A rare yellow lobster has been caught off the coast of Maine and has been lovingly named Banana.
The University of New England (UNE) said in a news release that Banana was caught by lobsterman Marley Babb and donated to the university on Wednesday. The yellow color comes from a pigment in the lobster's shell and the odds of catching one are about one in 30 million, according to the Lobster Institute at the University of Maine.
Babb contacted the Maine Department of Marine Research (DMR) after his once-in-a-lifetime catch to see if they would be interested in housing the lobster.

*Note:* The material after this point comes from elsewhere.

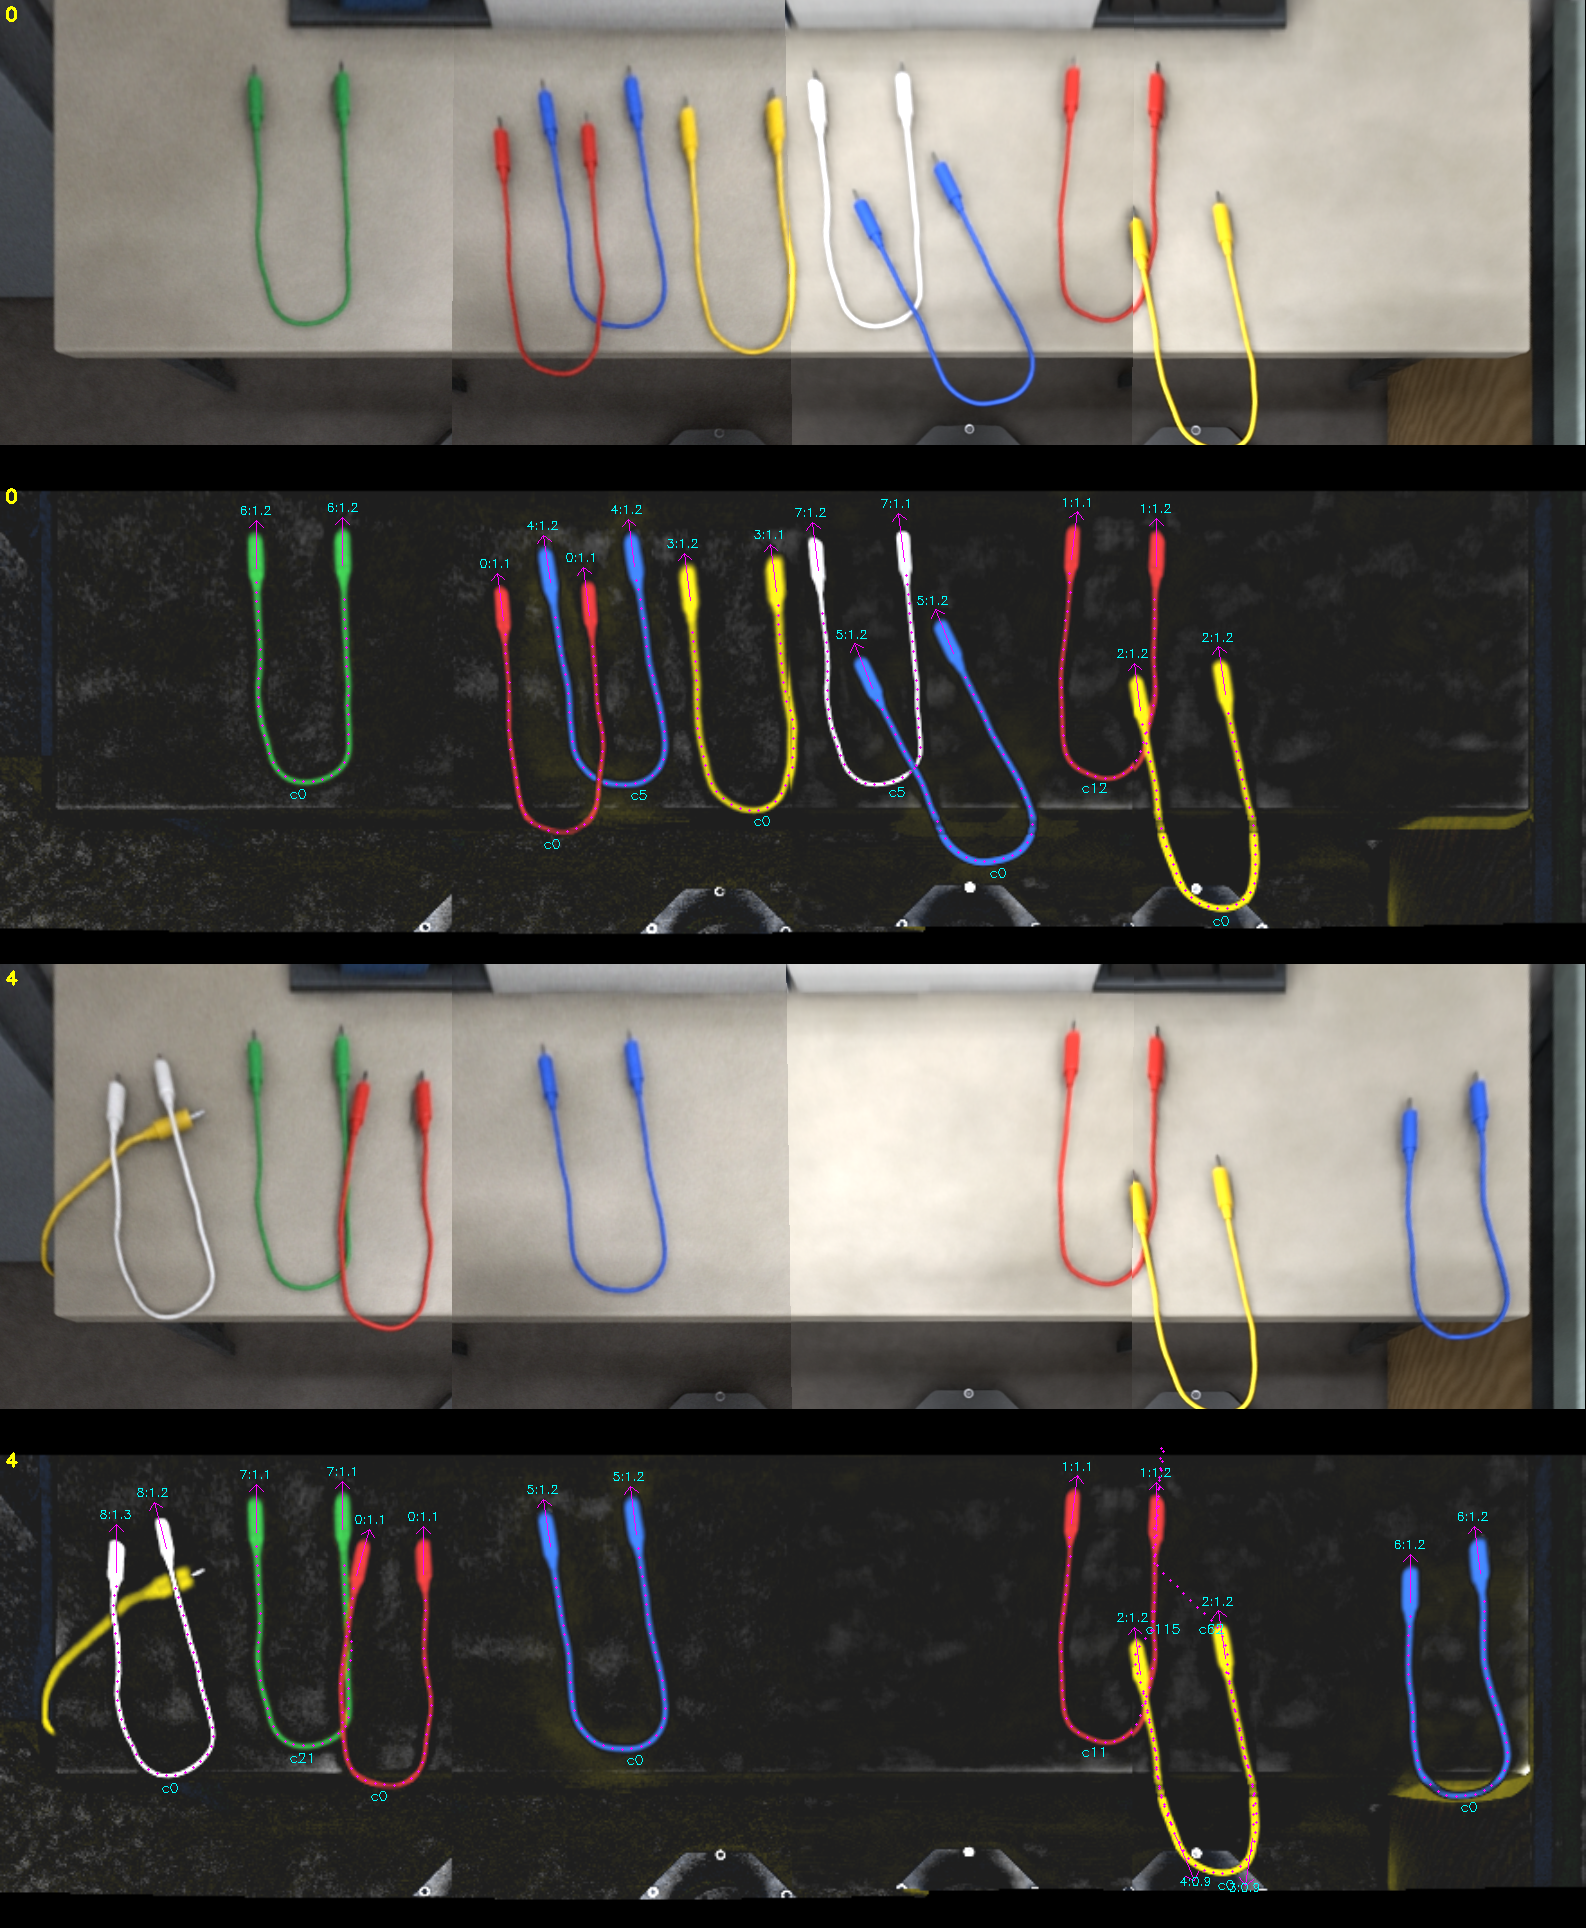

Lindsey Forrette, a lab coordinator and chemical hygiene officer in the School of Marine and Environmental Programs said Babb drove two hours from his location in Tenant's Harbor to drop off Banana.
"UNE has cultivated strong connections with lobstermen and Maine DMR," Charles Tilburg, director of the School of Marine and Environmental Programs said in a statement. "It was through those connections that (researchers) learned about Banana and Lindsay was able to coordinate with Marley from there."
The University of New England is sharing an $860,000 grant from the National Science Foundation (NSF) with the Maine Department of Marine Resources, Bigelow Laboratory for Ocean Sciences, and Hood College in Maryland to study the impact that a warming Gulf of Maine is having on lobster larvae and their success in growing to adulthood.
"Banana is about a pound to a pound and a half and is settling in nicely here," Forrette said.